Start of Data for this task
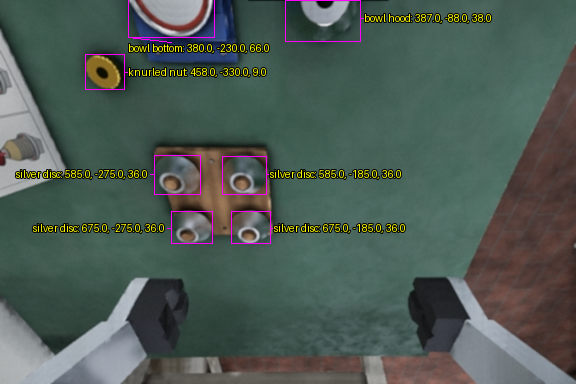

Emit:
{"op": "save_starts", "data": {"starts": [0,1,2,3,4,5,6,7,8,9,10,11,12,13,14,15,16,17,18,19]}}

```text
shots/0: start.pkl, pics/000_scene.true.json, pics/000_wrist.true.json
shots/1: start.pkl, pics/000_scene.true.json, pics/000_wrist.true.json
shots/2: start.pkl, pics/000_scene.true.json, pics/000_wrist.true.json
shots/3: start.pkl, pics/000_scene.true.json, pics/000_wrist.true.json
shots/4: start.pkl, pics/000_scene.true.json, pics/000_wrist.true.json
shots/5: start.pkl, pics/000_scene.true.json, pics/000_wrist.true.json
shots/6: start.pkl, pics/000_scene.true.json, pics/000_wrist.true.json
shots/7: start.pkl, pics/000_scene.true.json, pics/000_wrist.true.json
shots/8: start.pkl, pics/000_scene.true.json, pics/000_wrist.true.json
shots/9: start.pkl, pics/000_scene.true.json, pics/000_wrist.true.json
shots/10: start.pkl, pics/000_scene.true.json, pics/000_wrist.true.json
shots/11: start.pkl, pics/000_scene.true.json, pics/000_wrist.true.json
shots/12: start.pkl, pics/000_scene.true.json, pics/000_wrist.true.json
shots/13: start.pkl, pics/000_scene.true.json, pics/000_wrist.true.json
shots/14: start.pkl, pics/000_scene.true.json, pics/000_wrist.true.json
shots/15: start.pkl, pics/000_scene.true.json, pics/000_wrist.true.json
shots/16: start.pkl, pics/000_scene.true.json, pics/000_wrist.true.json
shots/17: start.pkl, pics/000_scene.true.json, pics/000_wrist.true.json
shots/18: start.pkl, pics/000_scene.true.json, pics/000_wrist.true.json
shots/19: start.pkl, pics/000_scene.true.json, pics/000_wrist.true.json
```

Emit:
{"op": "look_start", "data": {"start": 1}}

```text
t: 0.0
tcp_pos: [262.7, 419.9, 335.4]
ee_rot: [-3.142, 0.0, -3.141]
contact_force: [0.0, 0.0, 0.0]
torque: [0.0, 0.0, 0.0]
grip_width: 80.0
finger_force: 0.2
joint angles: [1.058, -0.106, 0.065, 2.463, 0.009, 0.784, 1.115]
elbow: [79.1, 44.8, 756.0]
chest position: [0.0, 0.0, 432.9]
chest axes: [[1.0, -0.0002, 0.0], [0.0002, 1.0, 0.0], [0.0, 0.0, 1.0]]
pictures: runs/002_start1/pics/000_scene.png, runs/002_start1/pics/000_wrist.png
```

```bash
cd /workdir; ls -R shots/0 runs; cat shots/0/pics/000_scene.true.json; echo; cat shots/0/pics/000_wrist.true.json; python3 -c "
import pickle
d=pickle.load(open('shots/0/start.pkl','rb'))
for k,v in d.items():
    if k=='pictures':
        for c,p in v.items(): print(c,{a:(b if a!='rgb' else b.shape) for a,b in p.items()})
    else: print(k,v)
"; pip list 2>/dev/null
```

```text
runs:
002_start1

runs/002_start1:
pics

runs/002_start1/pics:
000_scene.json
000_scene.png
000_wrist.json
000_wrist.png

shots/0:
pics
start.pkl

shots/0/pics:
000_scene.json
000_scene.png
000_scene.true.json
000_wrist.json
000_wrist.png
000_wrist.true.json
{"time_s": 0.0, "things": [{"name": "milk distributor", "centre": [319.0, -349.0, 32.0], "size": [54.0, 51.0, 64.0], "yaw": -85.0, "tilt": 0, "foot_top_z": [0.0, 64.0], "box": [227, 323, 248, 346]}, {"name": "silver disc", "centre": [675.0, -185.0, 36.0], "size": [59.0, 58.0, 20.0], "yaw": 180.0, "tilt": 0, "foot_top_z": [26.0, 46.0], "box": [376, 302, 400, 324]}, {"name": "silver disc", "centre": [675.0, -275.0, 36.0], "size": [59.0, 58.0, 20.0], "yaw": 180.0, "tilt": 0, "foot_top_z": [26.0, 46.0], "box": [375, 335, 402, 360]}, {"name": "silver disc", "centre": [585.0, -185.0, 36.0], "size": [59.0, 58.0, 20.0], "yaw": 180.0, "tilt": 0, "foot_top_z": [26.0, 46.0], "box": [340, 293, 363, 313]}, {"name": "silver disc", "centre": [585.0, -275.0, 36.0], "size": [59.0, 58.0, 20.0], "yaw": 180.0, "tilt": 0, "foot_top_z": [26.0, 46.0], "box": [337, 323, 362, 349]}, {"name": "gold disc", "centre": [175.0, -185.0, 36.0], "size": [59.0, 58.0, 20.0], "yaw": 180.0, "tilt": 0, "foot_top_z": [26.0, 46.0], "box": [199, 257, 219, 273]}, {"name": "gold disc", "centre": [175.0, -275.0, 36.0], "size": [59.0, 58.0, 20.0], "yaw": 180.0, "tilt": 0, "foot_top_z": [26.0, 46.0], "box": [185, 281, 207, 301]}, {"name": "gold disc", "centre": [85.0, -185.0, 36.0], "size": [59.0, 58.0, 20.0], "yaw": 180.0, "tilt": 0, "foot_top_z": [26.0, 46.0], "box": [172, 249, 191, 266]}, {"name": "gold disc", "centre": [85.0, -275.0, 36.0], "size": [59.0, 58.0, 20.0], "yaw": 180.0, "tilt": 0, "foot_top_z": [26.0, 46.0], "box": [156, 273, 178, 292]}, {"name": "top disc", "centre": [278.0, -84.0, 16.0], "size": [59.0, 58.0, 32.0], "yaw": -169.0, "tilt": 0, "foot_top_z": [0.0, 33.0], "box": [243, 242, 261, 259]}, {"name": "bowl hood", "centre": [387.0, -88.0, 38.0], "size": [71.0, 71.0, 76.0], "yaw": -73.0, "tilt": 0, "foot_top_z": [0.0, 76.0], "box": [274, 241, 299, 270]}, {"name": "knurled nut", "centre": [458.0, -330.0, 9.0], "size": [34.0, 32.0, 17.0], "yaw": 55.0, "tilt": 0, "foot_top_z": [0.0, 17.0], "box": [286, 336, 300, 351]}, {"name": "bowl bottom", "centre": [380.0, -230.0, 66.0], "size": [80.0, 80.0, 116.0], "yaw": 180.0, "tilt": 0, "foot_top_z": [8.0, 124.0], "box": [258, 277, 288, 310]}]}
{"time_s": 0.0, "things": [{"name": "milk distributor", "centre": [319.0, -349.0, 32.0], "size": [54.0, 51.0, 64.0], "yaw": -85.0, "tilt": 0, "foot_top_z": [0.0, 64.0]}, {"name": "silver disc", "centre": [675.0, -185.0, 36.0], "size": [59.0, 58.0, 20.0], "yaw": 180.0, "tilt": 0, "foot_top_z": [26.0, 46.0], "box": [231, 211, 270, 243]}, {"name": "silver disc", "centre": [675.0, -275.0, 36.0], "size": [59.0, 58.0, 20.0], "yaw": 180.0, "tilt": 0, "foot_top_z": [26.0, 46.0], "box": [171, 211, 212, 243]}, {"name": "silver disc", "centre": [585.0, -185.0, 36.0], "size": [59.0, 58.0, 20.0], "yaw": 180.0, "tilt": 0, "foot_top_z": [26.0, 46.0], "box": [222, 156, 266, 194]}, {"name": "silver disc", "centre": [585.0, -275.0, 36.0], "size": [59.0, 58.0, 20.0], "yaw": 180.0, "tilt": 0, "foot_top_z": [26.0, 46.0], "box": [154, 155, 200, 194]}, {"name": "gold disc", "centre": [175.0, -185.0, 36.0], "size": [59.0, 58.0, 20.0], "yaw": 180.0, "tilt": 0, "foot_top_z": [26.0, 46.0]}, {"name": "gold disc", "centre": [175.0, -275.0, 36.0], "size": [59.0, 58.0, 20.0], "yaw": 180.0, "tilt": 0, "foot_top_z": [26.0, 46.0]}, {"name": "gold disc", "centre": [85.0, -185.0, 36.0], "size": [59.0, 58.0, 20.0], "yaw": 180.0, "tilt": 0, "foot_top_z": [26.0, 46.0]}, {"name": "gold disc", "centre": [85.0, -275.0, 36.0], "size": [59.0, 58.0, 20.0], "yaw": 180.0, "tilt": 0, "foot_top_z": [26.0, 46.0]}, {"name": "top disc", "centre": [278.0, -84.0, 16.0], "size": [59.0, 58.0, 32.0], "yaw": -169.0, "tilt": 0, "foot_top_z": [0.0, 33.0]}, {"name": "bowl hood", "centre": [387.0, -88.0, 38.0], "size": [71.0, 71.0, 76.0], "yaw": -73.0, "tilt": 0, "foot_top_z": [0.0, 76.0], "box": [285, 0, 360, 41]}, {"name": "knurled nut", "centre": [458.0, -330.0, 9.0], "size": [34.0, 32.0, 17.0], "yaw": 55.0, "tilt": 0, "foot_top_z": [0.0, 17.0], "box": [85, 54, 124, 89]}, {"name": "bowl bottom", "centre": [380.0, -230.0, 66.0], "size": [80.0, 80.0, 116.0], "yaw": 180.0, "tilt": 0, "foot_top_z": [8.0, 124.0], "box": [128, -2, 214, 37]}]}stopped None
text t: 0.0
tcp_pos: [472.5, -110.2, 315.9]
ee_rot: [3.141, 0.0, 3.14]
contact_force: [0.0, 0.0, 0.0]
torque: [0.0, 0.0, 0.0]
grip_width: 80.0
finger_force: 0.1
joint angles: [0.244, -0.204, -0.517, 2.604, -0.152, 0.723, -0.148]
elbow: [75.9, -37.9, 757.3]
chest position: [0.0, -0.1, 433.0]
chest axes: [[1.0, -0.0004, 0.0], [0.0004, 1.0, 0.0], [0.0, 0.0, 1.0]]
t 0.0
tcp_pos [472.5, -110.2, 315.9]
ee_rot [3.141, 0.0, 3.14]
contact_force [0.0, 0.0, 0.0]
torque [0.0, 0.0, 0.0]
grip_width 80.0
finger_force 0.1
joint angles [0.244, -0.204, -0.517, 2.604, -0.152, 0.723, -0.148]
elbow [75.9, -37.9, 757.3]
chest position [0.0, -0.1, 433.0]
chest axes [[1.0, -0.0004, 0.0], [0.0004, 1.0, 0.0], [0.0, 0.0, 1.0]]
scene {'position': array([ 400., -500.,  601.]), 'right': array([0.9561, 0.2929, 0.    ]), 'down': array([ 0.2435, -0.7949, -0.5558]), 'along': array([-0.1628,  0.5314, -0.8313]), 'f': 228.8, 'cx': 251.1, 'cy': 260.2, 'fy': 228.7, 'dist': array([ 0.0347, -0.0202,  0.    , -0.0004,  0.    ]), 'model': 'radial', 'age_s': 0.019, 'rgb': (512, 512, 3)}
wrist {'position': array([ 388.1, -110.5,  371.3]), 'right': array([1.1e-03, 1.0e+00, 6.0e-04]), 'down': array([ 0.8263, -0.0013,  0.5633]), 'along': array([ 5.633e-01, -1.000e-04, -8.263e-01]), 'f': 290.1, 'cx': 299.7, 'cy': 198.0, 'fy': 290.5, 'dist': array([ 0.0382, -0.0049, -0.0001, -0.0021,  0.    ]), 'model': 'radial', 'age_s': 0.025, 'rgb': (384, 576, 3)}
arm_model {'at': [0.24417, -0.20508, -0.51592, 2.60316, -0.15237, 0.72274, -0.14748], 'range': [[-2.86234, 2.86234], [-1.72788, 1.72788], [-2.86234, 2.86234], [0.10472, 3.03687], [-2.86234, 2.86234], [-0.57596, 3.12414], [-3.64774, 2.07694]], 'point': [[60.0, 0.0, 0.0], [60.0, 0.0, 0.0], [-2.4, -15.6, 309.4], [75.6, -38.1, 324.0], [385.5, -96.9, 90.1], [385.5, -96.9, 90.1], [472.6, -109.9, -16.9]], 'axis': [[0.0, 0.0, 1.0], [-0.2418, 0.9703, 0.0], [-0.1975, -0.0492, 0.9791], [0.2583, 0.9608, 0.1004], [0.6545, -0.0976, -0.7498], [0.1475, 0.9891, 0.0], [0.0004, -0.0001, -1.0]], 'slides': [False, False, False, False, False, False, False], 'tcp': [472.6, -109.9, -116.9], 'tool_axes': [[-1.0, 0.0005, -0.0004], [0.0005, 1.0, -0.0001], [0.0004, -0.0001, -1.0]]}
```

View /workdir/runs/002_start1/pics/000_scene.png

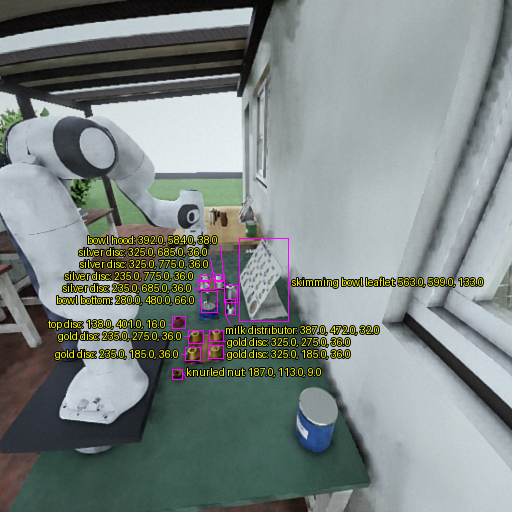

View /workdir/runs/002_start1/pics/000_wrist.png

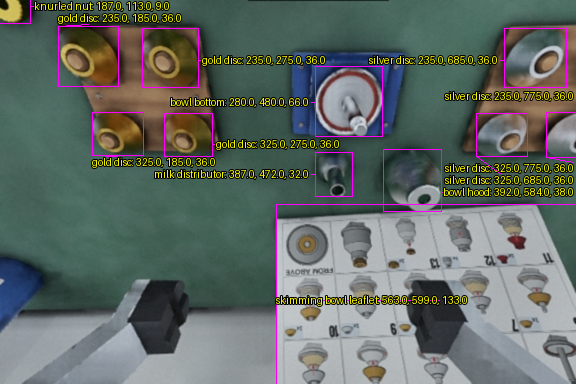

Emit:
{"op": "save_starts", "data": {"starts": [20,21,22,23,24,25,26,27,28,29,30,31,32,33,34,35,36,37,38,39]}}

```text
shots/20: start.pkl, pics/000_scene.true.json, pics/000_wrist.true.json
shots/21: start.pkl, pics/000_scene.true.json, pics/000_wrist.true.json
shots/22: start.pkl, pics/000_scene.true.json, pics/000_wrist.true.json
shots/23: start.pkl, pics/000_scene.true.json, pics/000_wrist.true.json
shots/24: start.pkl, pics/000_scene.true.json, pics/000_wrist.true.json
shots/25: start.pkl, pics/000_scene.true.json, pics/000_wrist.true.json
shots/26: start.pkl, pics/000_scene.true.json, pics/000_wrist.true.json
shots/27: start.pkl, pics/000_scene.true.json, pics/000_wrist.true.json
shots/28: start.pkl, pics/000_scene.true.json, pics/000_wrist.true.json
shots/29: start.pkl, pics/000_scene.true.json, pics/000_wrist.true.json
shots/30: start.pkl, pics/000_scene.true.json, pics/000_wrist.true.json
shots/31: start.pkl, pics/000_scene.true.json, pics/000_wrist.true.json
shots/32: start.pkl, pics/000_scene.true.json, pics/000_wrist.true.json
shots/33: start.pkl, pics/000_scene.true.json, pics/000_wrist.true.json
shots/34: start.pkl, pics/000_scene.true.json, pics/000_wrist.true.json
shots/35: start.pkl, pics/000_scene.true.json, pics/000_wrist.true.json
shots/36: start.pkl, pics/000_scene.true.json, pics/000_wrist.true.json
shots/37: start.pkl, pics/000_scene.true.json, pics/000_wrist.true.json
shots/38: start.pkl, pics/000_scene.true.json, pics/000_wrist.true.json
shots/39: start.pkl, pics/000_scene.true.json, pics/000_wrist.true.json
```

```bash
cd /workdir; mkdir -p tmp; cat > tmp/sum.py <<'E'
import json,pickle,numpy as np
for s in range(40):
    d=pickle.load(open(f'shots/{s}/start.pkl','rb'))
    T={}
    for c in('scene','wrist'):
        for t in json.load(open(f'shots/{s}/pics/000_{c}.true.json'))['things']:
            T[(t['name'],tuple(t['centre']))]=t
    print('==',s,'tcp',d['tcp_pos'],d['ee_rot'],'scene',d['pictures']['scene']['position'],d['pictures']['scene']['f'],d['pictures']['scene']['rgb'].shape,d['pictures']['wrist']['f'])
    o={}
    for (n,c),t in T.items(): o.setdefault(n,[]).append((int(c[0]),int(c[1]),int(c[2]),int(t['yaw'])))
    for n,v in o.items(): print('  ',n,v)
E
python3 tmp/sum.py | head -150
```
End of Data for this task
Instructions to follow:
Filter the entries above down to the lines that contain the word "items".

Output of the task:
for k,v in d.items():
        for c,p in v.items(): print(c,{a:(b if a!='rgb' else b.shape) for a,b in p.items()})
    for (n,c),t in T.items(): o.setdefault(n,[]).append((int(c[0]),int(c[1]),int(c[2]),int(t['yaw'])))
    for n,v in o.items(): print('  ',n,v)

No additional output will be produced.